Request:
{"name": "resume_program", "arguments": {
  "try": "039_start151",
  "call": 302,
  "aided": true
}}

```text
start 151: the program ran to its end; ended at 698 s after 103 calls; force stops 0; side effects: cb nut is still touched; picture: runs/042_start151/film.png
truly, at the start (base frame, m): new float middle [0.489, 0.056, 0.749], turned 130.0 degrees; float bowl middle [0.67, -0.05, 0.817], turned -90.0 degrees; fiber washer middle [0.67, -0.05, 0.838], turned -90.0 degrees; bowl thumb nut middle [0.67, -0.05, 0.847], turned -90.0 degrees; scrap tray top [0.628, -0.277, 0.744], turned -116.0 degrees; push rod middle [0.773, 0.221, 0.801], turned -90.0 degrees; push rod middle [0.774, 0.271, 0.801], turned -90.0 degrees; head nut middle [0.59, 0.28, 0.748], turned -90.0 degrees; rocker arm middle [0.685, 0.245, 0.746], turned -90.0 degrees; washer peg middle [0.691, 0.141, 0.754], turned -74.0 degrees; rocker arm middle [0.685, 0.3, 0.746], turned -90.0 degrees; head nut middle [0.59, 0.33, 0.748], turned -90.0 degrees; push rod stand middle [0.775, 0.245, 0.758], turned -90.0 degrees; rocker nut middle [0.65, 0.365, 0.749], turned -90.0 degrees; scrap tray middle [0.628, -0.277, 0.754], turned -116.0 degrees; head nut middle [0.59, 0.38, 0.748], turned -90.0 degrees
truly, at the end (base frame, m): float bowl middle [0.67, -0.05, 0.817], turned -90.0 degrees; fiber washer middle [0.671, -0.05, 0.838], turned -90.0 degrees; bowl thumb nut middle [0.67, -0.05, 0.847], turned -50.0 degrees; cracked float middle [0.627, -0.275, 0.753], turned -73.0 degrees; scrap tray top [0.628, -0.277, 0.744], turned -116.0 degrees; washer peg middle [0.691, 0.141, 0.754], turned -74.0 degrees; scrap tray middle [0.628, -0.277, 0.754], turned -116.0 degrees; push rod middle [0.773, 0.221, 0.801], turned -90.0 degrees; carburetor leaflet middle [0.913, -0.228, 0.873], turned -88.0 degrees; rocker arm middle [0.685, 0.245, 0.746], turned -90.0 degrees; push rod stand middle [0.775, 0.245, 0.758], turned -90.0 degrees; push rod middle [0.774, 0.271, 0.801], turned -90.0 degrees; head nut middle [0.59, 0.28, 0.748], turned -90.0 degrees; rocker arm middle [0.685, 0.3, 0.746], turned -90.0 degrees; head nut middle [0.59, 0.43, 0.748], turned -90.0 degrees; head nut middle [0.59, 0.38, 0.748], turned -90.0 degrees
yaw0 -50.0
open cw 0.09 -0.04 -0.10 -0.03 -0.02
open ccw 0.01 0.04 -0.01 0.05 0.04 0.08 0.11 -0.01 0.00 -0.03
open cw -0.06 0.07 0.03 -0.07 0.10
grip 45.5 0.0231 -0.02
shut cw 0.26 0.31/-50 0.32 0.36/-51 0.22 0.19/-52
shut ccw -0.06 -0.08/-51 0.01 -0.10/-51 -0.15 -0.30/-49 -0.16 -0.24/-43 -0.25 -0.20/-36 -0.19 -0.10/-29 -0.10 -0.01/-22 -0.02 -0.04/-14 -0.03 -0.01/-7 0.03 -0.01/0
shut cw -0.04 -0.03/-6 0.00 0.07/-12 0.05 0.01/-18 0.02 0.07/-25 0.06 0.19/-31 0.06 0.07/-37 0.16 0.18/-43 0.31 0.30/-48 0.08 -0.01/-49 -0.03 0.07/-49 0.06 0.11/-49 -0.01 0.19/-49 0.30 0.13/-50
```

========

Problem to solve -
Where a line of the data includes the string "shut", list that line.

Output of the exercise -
shut cw 0.26 0.31/-50 0.32 0.36/-51 0.22 0.19/-52
shut ccw -0.06 -0.08/-51 0.01 -0.10/-51 -0.15 -0.30/-49 -0.16 -0.24/-43 -0.25 -0.20/-36 -0.19 -0.10/-29 -0.10 -0.01/-22 -0.02 -0.04/-14 -0.03 -0.01/-7 0.03 -0.01/0
shut cw -0.04 -0.03/-6 0.00 0.07/-12 0.05 0.01/-18 0.02 0.07/-25 0.06 0.19/-31 0.06 0.07/-37 0.16 0.18/-43 0.31 0.30/-48 0.08 -0.01/-49 -0.03 0.07/-49 0.06 0.11/-49 -0.01 0.19/-49 0.30 0.13/-50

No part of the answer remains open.